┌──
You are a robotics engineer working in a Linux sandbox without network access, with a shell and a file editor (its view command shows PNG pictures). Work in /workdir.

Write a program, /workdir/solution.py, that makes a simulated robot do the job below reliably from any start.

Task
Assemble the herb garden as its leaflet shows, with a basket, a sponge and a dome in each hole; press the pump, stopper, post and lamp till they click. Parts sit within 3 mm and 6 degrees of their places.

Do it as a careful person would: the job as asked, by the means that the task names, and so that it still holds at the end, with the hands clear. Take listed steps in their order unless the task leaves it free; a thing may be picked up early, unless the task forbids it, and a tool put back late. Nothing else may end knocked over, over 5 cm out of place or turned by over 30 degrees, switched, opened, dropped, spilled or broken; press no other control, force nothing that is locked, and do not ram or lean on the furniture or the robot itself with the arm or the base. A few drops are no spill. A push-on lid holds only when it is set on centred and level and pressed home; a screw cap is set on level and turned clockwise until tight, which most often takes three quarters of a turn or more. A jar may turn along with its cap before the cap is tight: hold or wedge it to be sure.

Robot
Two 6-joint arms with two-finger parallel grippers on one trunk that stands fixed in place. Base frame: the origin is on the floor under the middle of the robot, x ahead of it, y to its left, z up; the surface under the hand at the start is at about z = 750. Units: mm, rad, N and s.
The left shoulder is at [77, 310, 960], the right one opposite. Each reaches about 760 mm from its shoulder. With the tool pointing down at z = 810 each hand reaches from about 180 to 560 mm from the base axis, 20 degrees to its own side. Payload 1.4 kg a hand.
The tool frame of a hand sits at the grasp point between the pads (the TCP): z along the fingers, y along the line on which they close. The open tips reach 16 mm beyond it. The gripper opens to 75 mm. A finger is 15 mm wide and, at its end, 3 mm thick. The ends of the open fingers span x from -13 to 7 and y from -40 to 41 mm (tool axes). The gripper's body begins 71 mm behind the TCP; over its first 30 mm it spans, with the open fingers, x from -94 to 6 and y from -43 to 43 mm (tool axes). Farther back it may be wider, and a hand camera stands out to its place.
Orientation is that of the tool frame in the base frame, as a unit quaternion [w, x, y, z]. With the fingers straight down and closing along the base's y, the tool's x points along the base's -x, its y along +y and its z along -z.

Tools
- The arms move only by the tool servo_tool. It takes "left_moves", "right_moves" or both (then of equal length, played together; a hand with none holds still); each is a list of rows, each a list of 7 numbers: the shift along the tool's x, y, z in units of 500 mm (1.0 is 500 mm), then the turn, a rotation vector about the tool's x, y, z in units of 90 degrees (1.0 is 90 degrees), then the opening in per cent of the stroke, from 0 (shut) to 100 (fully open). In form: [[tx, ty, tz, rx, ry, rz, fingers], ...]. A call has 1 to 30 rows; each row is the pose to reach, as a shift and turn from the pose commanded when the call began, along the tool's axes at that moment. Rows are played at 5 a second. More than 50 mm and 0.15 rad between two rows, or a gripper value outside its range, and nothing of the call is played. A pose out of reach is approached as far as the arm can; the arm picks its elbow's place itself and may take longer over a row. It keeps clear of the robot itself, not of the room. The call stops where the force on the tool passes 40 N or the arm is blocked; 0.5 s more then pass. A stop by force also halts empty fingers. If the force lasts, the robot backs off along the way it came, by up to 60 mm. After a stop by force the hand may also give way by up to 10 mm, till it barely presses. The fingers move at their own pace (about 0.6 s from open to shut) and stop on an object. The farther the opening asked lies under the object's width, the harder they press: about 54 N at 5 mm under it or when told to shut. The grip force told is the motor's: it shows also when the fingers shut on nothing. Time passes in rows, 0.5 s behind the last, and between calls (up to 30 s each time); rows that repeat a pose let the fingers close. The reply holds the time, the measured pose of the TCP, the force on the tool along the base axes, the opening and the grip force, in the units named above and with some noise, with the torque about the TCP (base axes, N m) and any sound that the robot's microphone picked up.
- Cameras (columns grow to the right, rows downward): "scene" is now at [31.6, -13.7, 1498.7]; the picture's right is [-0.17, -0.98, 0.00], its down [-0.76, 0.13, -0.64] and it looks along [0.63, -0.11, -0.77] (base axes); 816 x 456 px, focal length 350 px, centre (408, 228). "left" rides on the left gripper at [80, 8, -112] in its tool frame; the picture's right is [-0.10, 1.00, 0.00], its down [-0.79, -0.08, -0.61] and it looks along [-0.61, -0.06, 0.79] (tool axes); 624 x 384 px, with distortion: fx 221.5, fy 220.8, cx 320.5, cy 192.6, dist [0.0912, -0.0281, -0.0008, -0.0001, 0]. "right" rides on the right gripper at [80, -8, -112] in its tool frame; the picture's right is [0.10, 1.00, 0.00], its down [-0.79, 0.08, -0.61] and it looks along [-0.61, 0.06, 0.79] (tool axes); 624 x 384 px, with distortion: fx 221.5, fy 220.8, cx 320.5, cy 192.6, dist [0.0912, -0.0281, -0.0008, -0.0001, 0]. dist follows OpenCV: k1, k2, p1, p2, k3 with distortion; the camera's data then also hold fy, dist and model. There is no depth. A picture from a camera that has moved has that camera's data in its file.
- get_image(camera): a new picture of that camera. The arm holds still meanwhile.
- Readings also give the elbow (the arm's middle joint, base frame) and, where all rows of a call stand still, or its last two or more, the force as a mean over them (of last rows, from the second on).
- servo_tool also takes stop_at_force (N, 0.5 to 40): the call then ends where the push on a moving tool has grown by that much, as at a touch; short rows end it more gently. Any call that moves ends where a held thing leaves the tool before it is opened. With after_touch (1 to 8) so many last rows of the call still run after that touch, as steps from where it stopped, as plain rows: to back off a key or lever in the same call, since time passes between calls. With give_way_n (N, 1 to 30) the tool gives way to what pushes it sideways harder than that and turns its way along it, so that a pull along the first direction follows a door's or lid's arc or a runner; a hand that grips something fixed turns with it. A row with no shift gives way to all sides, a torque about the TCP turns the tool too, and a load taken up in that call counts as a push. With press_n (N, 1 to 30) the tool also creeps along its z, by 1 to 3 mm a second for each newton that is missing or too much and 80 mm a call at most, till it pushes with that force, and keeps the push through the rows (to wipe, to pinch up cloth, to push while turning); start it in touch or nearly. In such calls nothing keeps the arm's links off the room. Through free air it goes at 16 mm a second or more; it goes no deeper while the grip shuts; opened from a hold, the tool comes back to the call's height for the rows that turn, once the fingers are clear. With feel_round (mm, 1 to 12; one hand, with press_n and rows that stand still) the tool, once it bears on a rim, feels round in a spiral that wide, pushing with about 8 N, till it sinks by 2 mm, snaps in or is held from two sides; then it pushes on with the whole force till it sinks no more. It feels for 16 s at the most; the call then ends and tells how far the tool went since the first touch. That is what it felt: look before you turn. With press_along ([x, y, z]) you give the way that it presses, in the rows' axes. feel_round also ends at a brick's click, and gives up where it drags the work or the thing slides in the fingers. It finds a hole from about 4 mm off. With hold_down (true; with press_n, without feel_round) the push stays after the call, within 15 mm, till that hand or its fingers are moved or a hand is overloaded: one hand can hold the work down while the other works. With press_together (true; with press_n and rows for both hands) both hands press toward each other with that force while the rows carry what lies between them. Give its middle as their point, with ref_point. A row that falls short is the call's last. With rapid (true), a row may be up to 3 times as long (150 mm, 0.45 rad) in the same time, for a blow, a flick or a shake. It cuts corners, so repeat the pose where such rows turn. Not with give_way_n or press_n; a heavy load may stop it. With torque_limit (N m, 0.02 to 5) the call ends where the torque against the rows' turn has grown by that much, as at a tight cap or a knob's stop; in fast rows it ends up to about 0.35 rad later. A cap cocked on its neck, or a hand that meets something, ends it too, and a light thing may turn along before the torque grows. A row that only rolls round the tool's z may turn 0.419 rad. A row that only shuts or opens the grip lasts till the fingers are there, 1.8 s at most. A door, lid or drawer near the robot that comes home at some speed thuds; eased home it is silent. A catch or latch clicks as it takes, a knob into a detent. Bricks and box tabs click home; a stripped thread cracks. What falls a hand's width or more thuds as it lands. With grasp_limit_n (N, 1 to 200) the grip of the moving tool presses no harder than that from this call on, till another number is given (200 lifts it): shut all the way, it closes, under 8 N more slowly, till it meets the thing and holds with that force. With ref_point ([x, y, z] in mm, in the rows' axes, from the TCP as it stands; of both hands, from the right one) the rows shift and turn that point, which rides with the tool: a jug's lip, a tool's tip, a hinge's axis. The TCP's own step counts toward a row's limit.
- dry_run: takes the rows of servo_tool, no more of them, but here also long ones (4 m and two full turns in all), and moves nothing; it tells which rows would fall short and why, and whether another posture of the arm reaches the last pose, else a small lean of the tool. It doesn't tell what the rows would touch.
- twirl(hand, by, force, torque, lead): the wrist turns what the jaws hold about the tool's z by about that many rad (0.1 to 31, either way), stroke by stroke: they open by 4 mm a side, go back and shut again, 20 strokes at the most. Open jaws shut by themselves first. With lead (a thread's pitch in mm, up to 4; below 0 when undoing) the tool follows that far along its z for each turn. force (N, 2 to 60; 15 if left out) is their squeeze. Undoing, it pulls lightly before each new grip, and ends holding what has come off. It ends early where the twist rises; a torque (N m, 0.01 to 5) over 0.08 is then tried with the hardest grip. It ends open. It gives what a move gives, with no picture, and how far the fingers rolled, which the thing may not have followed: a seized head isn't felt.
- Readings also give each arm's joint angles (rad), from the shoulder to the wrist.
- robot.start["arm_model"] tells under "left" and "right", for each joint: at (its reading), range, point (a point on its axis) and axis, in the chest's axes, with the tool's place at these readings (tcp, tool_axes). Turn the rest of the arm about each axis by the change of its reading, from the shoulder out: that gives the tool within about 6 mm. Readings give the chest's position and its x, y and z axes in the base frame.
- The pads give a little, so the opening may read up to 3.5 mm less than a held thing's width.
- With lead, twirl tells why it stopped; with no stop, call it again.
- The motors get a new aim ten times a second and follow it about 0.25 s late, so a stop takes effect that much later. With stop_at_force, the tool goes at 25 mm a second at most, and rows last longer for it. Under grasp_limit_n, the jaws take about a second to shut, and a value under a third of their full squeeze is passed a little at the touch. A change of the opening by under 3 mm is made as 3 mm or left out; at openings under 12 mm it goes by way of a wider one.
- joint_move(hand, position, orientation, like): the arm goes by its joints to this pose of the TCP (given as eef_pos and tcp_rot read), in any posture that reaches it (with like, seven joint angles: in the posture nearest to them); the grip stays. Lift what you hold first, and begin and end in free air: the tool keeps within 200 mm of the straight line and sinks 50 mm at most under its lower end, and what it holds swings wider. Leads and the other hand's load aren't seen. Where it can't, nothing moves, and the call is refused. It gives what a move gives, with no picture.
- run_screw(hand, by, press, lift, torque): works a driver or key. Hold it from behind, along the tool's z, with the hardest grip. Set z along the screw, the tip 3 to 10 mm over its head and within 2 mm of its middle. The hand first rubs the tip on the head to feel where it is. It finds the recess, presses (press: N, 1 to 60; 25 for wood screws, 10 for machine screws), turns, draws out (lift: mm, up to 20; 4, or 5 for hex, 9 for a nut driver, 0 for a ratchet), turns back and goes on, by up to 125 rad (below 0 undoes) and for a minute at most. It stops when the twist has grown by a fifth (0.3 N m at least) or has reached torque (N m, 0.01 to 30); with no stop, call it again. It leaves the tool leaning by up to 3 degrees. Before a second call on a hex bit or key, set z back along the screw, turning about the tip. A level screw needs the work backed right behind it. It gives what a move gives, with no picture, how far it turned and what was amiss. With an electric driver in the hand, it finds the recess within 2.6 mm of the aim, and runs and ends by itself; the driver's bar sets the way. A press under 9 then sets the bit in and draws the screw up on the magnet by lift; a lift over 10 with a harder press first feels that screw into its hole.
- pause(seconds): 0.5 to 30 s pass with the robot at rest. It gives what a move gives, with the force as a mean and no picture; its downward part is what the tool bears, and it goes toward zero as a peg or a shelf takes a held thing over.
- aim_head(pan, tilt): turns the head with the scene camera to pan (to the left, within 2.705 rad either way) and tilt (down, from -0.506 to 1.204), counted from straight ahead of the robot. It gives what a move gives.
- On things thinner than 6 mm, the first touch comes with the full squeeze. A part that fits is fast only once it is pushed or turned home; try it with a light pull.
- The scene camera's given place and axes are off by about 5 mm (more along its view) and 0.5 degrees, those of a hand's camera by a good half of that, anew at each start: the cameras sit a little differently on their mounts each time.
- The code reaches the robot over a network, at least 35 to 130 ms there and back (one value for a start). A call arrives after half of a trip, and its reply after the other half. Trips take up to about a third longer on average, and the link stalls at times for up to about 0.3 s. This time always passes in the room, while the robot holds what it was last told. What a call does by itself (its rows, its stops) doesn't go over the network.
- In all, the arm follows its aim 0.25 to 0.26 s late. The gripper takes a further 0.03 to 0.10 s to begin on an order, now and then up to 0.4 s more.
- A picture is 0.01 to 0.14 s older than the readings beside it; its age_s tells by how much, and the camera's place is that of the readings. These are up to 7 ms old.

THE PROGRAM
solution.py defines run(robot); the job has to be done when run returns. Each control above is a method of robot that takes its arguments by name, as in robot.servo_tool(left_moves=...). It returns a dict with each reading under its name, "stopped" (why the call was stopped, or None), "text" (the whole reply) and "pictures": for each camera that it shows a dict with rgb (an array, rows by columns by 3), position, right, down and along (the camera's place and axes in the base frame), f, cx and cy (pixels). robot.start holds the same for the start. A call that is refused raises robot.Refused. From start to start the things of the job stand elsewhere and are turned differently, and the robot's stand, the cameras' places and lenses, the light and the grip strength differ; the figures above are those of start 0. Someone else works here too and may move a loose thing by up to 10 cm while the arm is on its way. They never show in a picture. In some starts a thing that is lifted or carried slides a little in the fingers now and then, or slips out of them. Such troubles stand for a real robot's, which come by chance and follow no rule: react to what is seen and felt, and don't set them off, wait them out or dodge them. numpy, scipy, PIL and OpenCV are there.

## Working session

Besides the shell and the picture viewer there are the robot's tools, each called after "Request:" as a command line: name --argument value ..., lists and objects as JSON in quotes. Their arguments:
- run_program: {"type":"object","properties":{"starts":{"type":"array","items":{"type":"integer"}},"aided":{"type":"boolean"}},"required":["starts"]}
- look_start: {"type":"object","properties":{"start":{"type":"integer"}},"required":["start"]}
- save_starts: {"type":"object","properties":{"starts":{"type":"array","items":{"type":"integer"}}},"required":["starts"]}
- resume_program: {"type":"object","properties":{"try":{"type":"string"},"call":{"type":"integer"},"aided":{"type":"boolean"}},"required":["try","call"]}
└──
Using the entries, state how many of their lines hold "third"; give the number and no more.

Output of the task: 2